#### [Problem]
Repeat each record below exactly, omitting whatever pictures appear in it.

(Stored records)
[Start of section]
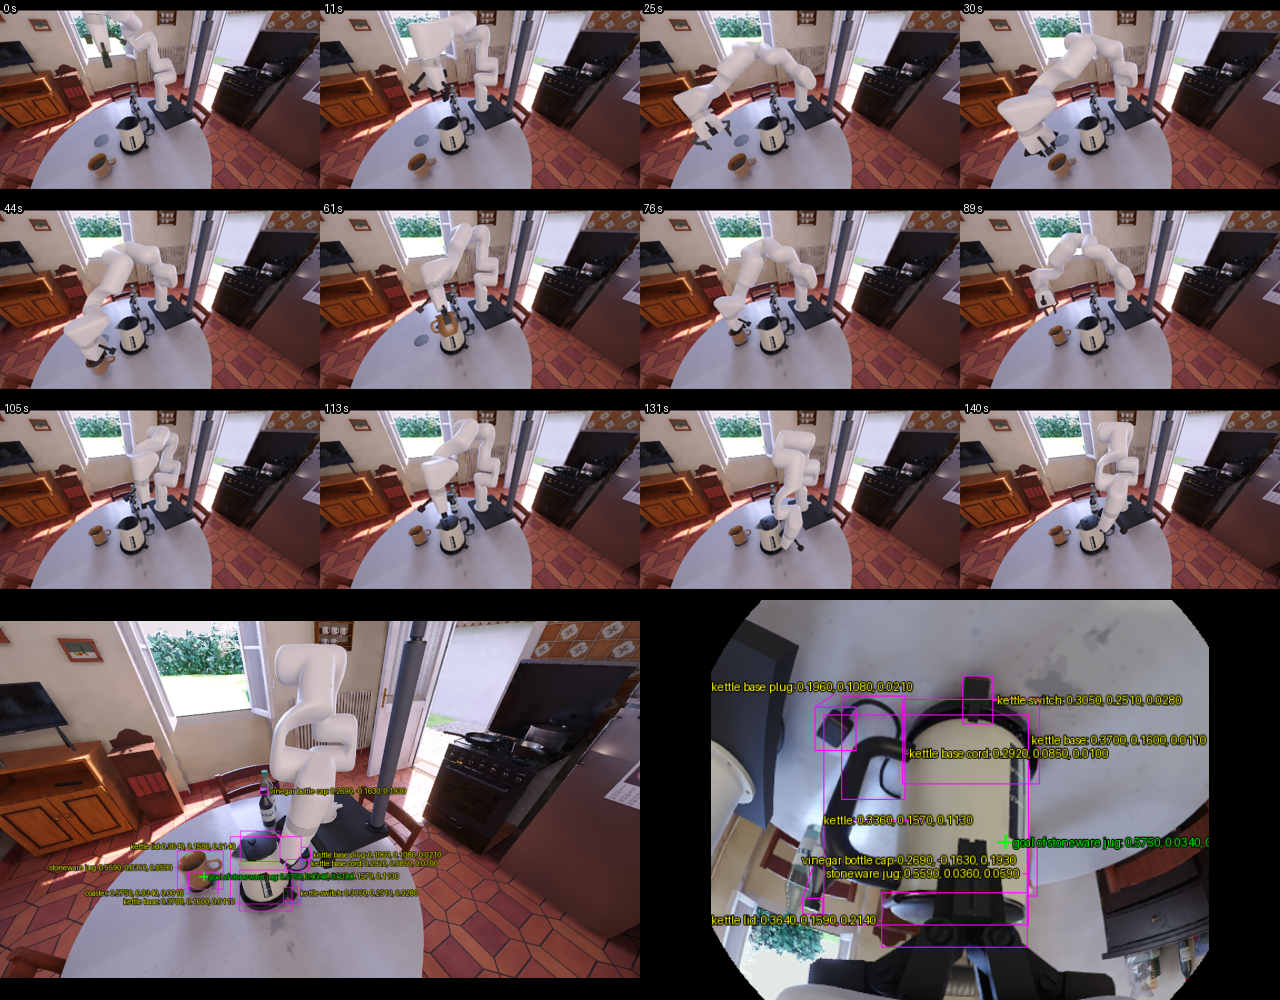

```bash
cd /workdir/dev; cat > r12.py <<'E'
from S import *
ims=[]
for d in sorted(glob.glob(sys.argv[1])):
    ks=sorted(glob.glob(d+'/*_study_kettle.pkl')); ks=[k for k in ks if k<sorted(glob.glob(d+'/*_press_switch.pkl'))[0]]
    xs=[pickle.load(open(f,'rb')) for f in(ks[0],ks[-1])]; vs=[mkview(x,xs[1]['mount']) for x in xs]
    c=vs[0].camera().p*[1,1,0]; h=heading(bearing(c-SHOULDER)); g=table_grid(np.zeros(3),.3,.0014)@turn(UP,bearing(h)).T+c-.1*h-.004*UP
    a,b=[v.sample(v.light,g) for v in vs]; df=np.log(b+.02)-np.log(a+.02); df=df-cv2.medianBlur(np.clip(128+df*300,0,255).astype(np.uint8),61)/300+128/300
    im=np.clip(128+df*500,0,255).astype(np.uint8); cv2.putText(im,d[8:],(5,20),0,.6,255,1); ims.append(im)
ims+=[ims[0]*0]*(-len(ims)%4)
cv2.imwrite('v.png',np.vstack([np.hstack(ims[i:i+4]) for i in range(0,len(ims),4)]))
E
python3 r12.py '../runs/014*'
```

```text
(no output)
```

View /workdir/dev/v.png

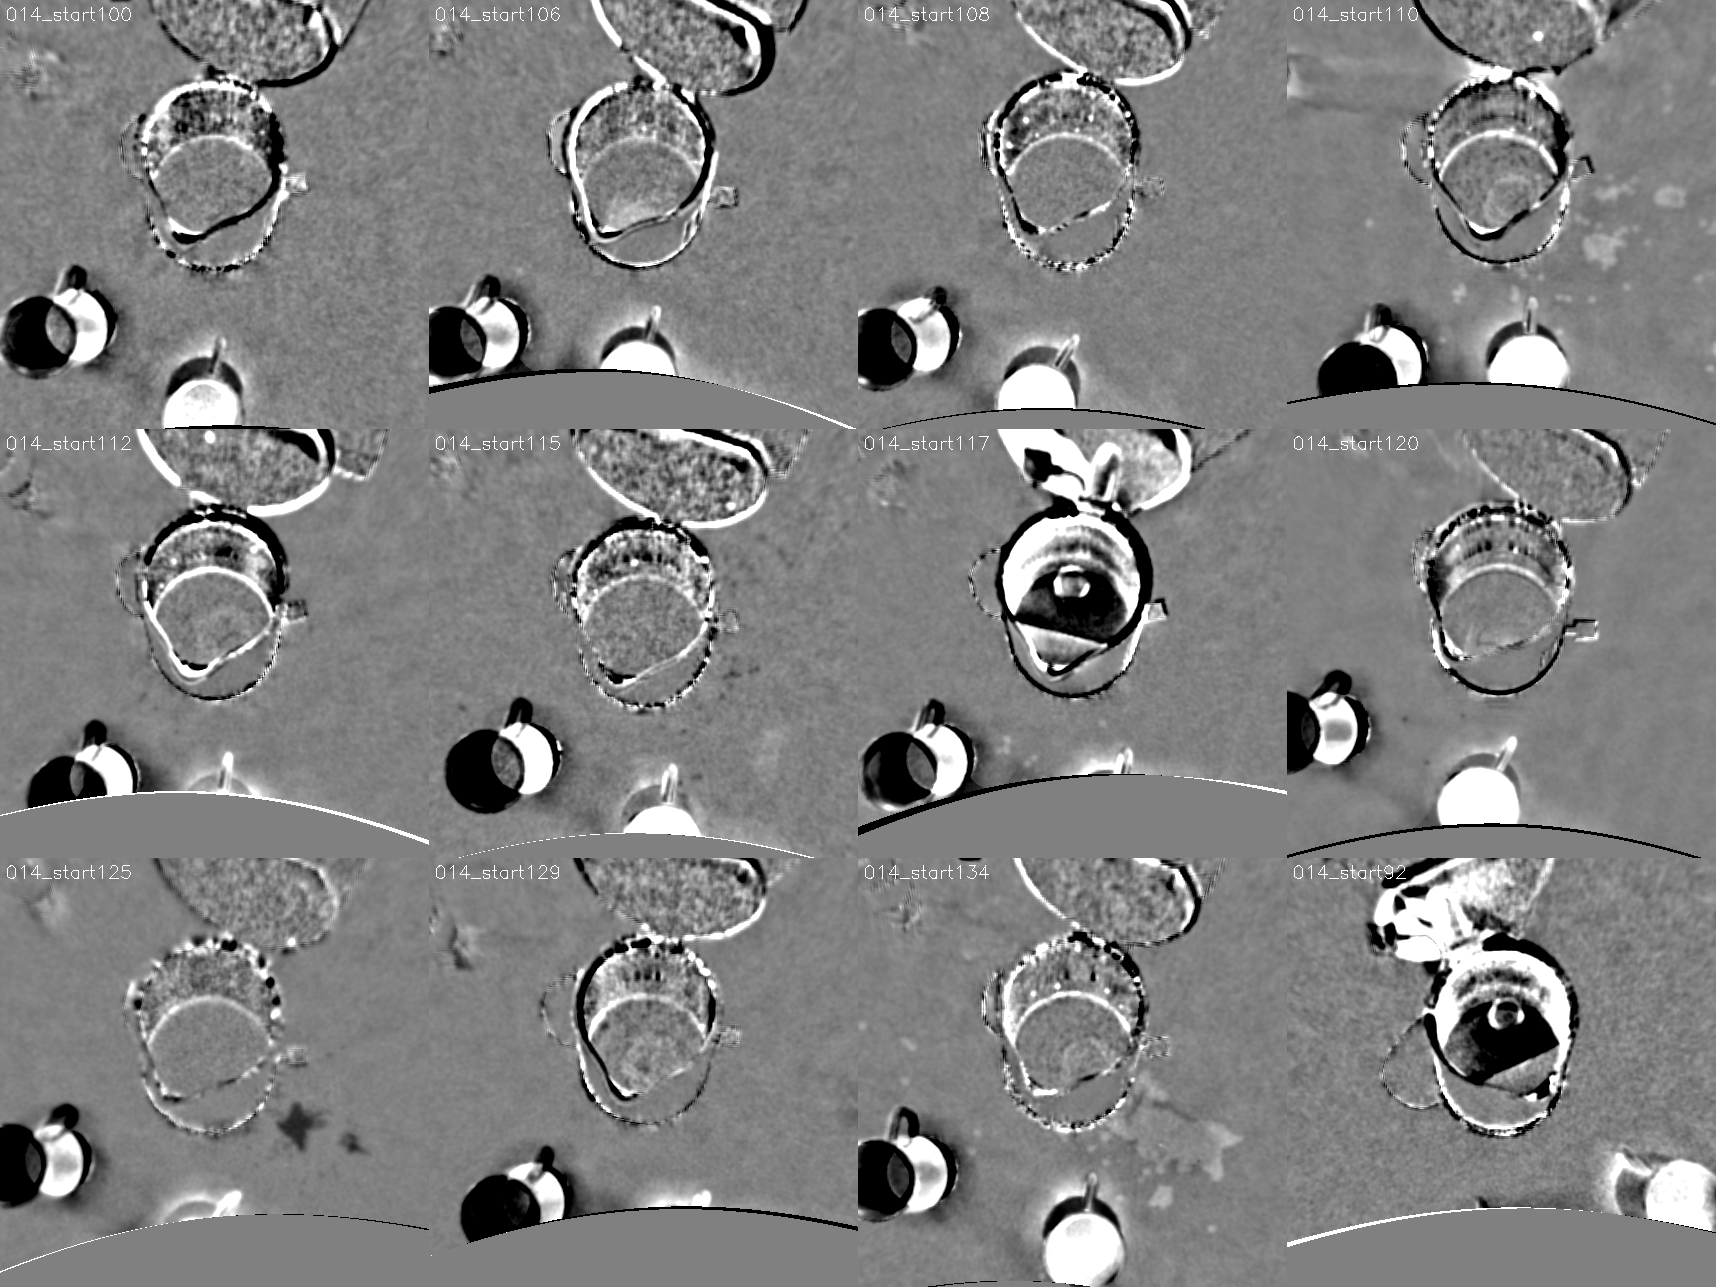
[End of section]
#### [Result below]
```bash
cd /workdir/dev; cat > r12.py <<'E'
from S import *
ims=[]
for d in sorted(glob.glob(sys.argv[1])):
    ks=sorted(glob.glob(d+'/*_study_kettle.pkl')); ks=[k for k in ks if k<sorted(glob.glob(d+'/*_press_switch.pkl'))[0]]
    xs=[pickle.load(open(f,'rb')) for f in(ks[0],ks[-1])]; vs=[mkview(x,xs[1]['mount']) for x in xs]
    c=vs[0].camera().p*[1,1,0]; h=heading(bearing(c-SHOULDER)); g=table_grid(np.zeros(3),.3,.0014)@turn(UP,bearing(h)).T+c-.1*h-.004*UP
    a,b=[v.sample(v.light,g) for v in vs]; df=np.log(b+.02)-np.log(a+.02); df=df-cv2.medianBlur(np.clip(128+df*300,0,255).astype(np.uint8),61)/300+128/300
    im=np.clip(128+df*500,0,255).astype(np.uint8); cv2.putText(im,d[8:],(5,20),0,.6,255,1); ims.append(im)
ims+=[ims[0]*0]*(-len(ims)%4)
cv2.imwrite('v.png',np.vstack([np.hstack(ims[i:i+4]) for i in range(0,len(ims),4)]))
E
python3 r12.py '../runs/014*'
```

```text
(no output)
```

View /workdir/dev/v.png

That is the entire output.